30's movies marathon - part 21

Dead End (1937, USA) - Excellent drama about street kids in a poor New York neigbourhood. Smart and unsentimental, with great performances by the kids, and a fine supporting job by Humphrey Bogart as a bitter gangster. Watched it all.

Snow White and the Seven Dwarfs (1937, USA) - You know, I find it hard to believe that Snow White and the queen are the two most beautiful women in the kingdom. It's .. unlikely, and not borne out by the visual evidence. The movie looks great for its time, but the story is stupid, full of cute animals and cute songs - in other words a typical braindead FX movie. (Besides, I think this is how it really happened.) Watched: 27 minutes.

Love From a Stranger (1937, UK) - Another terrible British movie. Watched: 6 minutes.

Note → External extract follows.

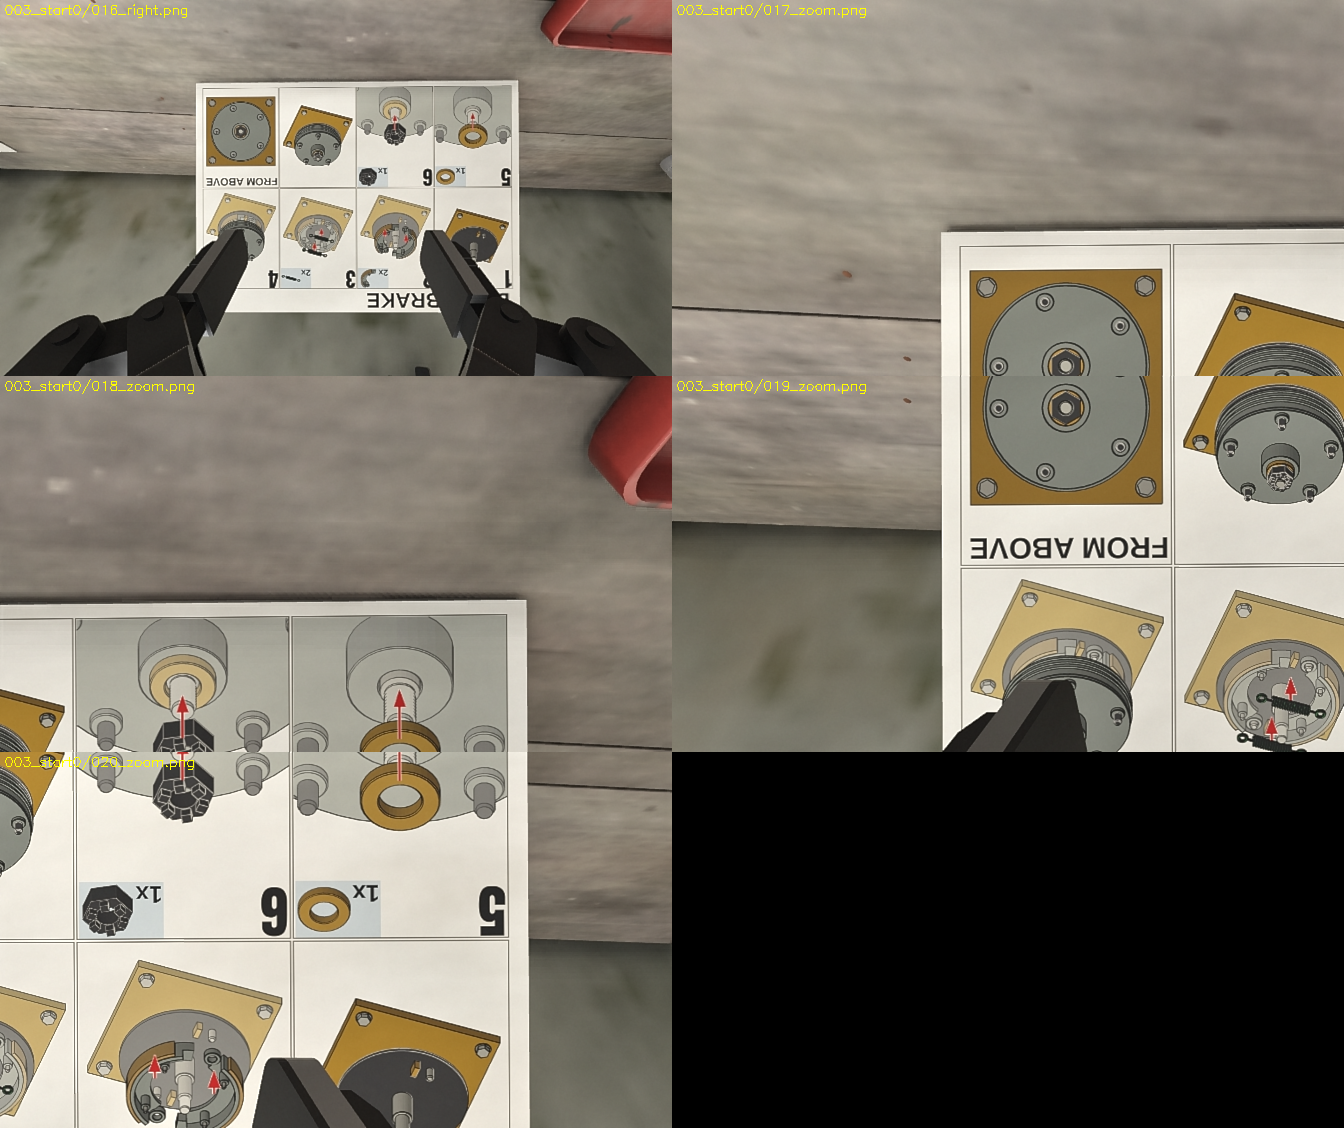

Souls at Sea (1937, USA) - Gary Cooper isn't the right actor to play a slave trader, even one with a conscience. Watched: 19 minutes.

Stella Dallas (1937, USA) - Character drama that feels too much like a novel. Watched: 17 minutes.

The Last Gangster
(1937, USA) - Is that a promise? Good enough, but I've seen it all before. Watched: 15 minutes.

Lost Horizon (1937, USA) - Silly but well-made oriental adventure with something of a Spielberg flair. Watched: 37 minutes.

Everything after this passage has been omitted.